Великий князь воинскую бронь снял. Что ни говори, в ней и тяжело, и жарко, и сковано. Но одежды надел скромные, подобающие случаю. А вот бояре Иван Васильевич Ощера да Григорий Андреевич Мамон, первые великокняжеские советники, прибывшие вместе с великим князем с берегов Оки, поражали не воинскими доспехами, а богатым одеянием.

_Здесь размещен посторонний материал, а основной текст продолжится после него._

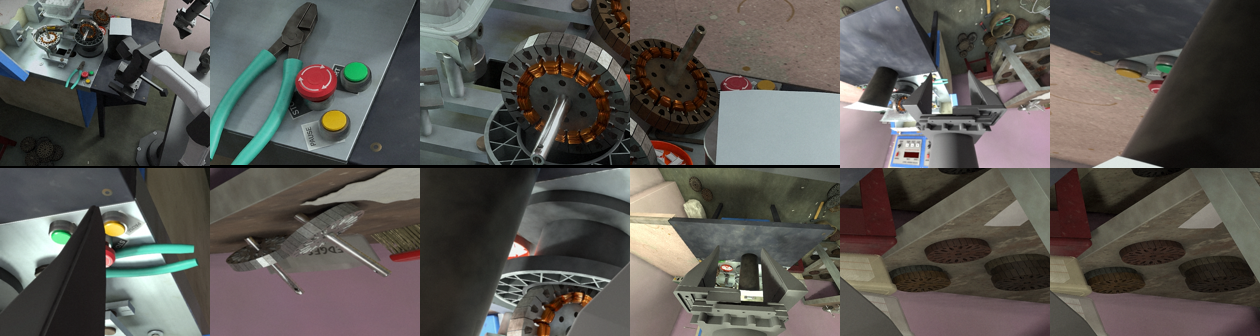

Первые думцы и княжья опора по внешнему виду были разные. Ощера высок — самому князю в росте не уступит — суховат, сутуловат. Волосами светел, носом остр. А вот бородой не удался. Она у него, подобно козлиной, клинышком да еще и редкая… Волосок с волоском аукаются, только гребнем их можно в кучку и собрать. Зубы крупные, щербатые; тонким губам их не прикрыть, вечно нараспашку. Отсюда и прозвище Ощера, щерится то есть… Причем ехидно щерится, с намеком… Мамон, наоборот, ростом не вышел, зато широтой кости взял. А тут к природной кряжистости еще и жирок нагулял. Толщина в поясе такая, что одному человеку руками не обхватить. «У него не бремя-живот, — шептались завистники, — а мамон настоящий». Отсюда и прозвище — Мамон. Волосами Мамон темен, густой окладистой бородой, похожей на добротную метлу, рыжеват. Нос у него, что дуля красная, крупный, пористый. Чем схожи такие непохожие бояре, так это тягой к богатству, к знатности. А еще — глазами. Они у них, как свежий овечий помет: кругленькие, темненькие, маслянистые.